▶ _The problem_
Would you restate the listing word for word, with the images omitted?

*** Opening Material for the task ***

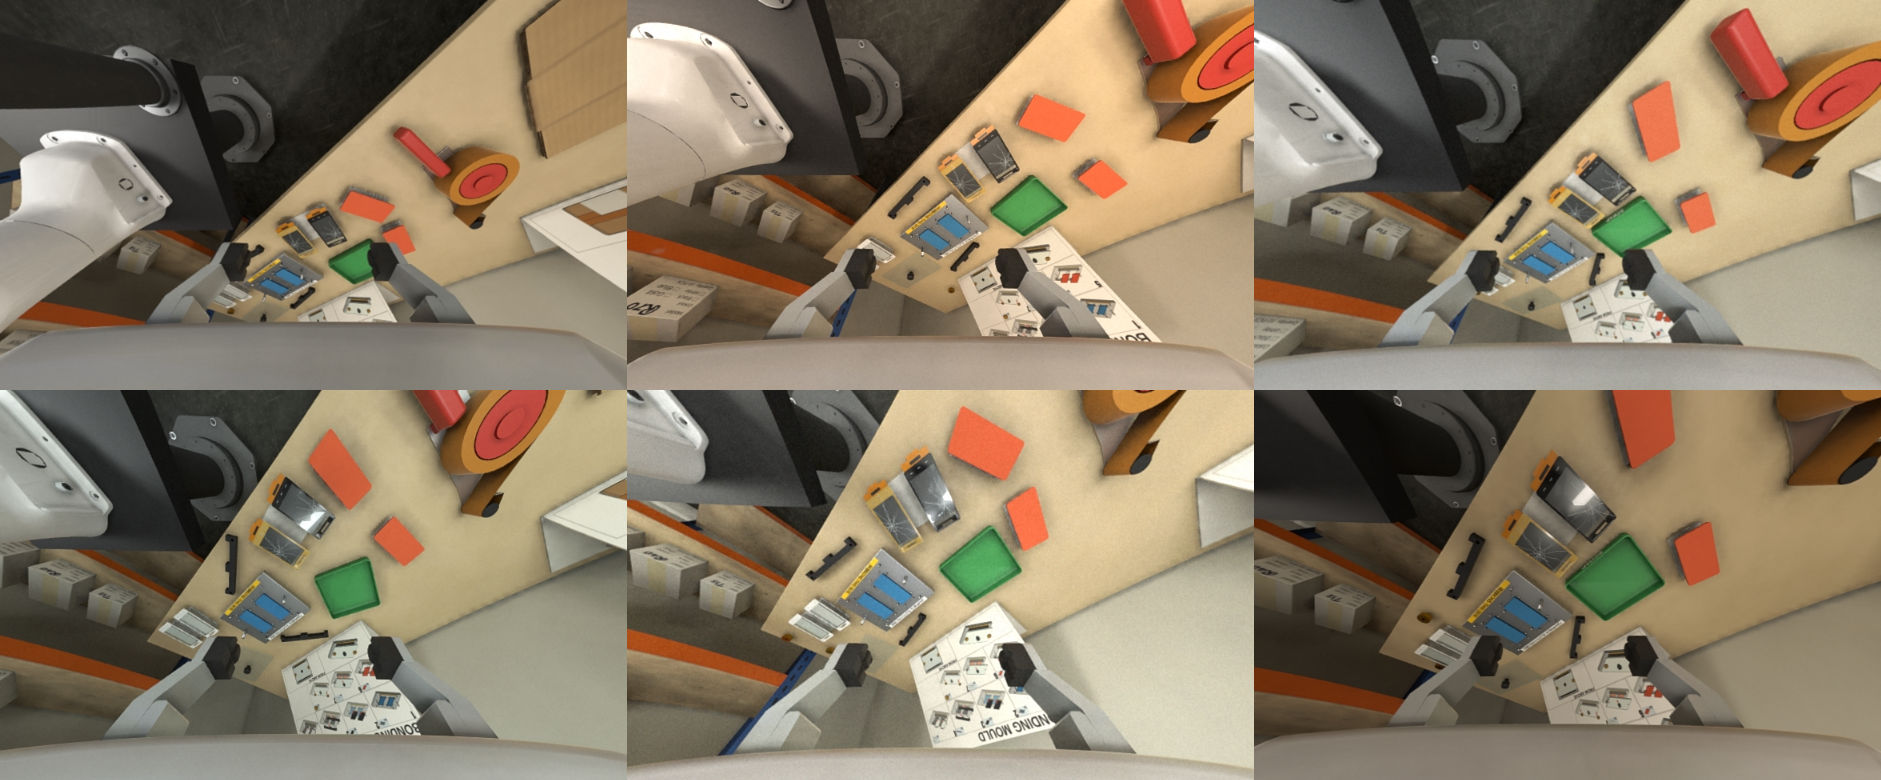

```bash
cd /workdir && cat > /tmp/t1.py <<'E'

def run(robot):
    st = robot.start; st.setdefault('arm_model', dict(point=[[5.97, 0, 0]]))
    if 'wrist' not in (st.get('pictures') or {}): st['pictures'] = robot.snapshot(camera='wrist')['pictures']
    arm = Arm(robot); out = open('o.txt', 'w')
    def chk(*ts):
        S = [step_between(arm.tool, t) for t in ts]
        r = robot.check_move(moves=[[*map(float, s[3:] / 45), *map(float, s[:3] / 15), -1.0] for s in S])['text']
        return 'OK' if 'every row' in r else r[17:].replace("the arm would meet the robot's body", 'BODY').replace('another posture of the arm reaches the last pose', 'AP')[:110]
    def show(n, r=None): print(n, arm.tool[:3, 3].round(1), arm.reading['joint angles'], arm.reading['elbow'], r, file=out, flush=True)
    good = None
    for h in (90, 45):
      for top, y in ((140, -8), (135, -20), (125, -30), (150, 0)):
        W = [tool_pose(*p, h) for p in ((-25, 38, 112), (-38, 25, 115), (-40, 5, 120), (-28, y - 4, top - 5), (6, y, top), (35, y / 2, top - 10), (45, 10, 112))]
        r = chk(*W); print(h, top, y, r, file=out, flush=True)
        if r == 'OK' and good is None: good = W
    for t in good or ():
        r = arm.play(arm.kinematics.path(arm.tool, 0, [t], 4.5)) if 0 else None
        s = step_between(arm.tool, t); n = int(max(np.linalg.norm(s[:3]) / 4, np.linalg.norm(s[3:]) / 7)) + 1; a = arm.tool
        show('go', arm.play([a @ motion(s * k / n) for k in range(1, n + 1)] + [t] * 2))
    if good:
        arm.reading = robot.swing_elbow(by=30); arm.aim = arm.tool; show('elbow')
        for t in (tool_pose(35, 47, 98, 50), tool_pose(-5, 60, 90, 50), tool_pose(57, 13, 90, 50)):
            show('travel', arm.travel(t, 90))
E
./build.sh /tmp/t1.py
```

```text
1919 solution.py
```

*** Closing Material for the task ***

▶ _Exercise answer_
```bash
cd /workdir && cat > /tmp/t1.py <<'E'

def run(robot):
    st = robot.start; st.setdefault('arm_model', dict(point=[[5.97, 0, 0]]))
    if 'wrist' not in (st.get('pictures') or {}): st['pictures'] = robot.snapshot(camera='wrist')['pictures']
    arm = Arm(robot); out = open('o.txt', 'w')
    def chk(*ts):
        S = [step_between(arm.tool, t) for t in ts]
        r = robot.check_move(moves=[[*map(float, s[3:] / 45), *map(float, s[:3] / 15), -1.0] for s in S])['text']
        return 'OK' if 'every row' in r else r[17:].replace("the arm would meet the robot's body", 'BODY').replace('another posture of the arm reaches the last pose', 'AP')[:110]
    def show(n, r=None): print(n, arm.tool[:3, 3].round(1), arm.reading['joint angles'], arm.reading['elbow'], r, file=out, flush=True)
    good = None
    for h in (90, 45):
      for top, y in ((140, -8), (135, -20), (125, -30), (150, 0)):
        W = [tool_pose(*p, h) for p in ((-25, 38, 112), (-38, 25, 115), (-40, 5, 120), (-28, y - 4, top - 5), (6, y, top), (35, y / 2, top - 10), (45, 10, 112))]
        r = chk(*W); print(h, top, y, r, file=out, flush=True)
        if r == 'OK' and good is None: good = W
    for t in good or ():
        r = arm.play(arm.kinematics.path(arm.tool, 0, [t], 4.5)) if 0 else None
        s = step_between(arm.tool, t); n = int(max(np.linalg.norm(s[:3]) / 4, np.linalg.norm(s[3:]) / 7)) + 1; a = arm.tool
        show('go', arm.play([a @ motion(s * k / n) for k in range(1, n + 1)] + [t] * 2))
    if good:
        arm.reading = robot.swing_elbow(by=30); arm.aim = arm.tool; show('elbow')
        for t in (tool_pose(35, 47, 98, 50), tool_pose(-5, 60, 90, 50), tool_pose(57, 13, 90, 50)):
            show('travel', arm.travel(t, 90))
E
./build.sh /tmp/t1.py
```

```text
1919 solution.py
```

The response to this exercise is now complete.